“Seorang pemain belakang hampir menjadi pahlawan karena tampil sempurna
dalam 89 menit, namun akan dianggap pecundang jika di menit 90 timnya
kebobolan. Sebaliknya, seorang striker bisa terlihat tidak berguna di
lapangan selama 89 menit kemudian menjadi pahlawan ketika mencetak gol
di menit 90.”
Begitulah ucapan seorang bek tangguh bernama
Alessandro Nesta, yang menggambarkan betapa sulitnya hidup seorang
pemain belakang. Padahal Nesta berasal dari Italia, negara yang sangat
menghargai peran pemain bertahan.
Nesta berulangtahun ke-37 jatuh
pada 19 Maret 2013 lalu.
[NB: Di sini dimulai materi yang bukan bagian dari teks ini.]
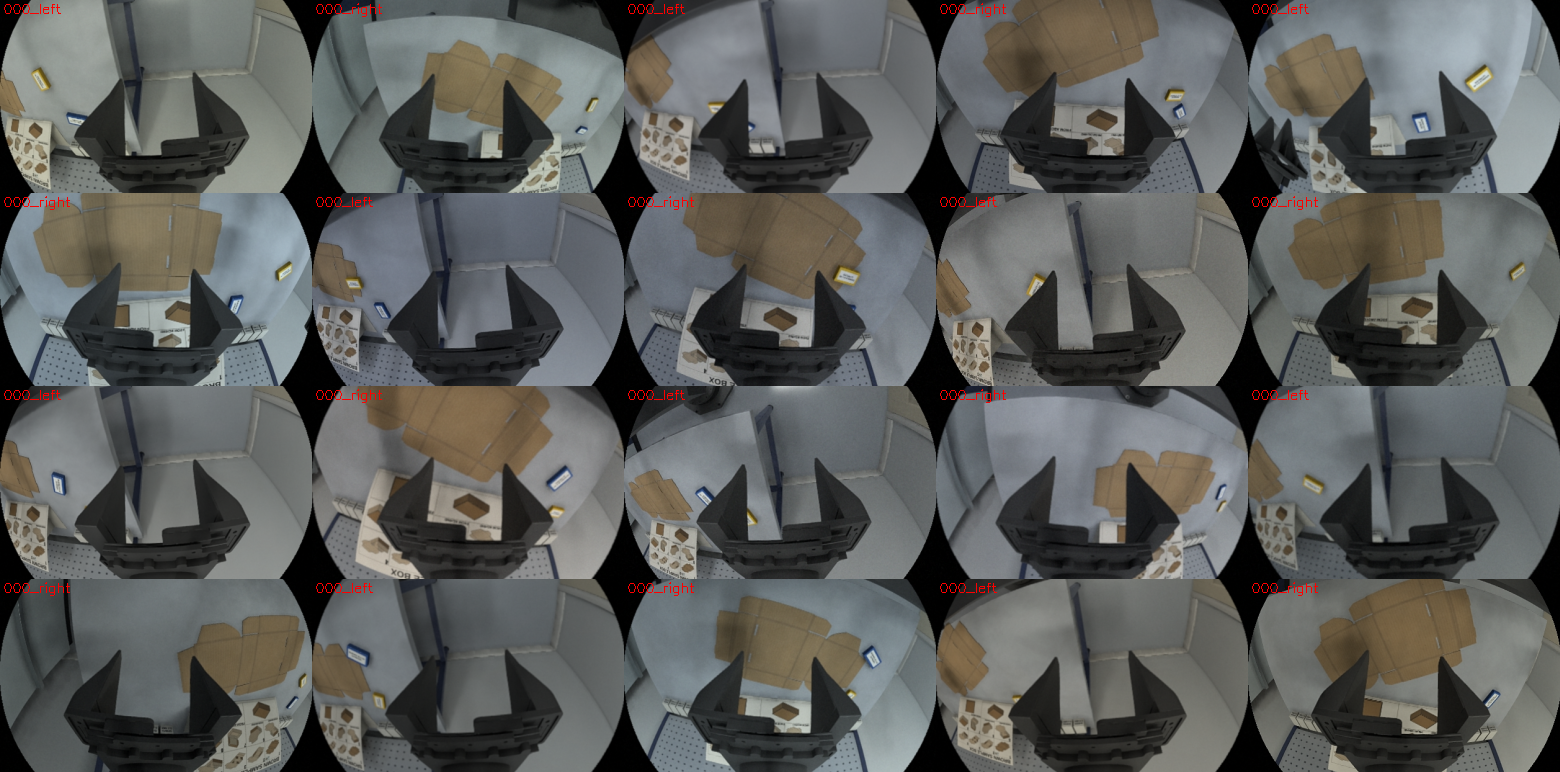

Pemain yang kini mencicipi kompetisi Major
League Soccer (MLS) bersama klub Montreal Impact ini adalah salah satu
bek terbaik yang pernah dilahirkan Italia, bahkan salah satu yang
terbaik di dunia di masa jayanya. Nesta menghabiskan karier gemilangnya
di dua klub, Lazio dan AC Milan. Ia meraih total 18 trofi untuk kedua
tim itu.
Nesta mengawali karier sebagai pemain klub ibu kota, SS
Lazio sejak usia 9 tahun. Ia pemain dengan visi permainan yang bagus.
Teknik dan umpannya akurat untuk ukuran pemain belakang, tidak heran
karena ia mengawali karier sebagai penyerang dan gelandang sebelum
mantap menghuni lini pertahanan.
Perjalanan karier Nesta untuk
menjadi bek kelas dunia tidaklah mudah. Dalam sebuah sesi latihan ia
pernah mematahkan kaki gelandang jenius Inggris, Paul Gascoigne, tahun
1993, tepat 20 tahun lalu. Nesta yang saat itu masih berusia 17 tahun
menangis karena merasa bersalah meskipun saat itu Gazza yang melakukan
tekel.
Namun sikapnya yang pantang menyerah membuatnya terus
berjalan meniti karier di Biancoceleste. Empat tahun setelah insiden
itu, Nesta yang masih berusia 21 tahun diangkat sebagai kapten tim.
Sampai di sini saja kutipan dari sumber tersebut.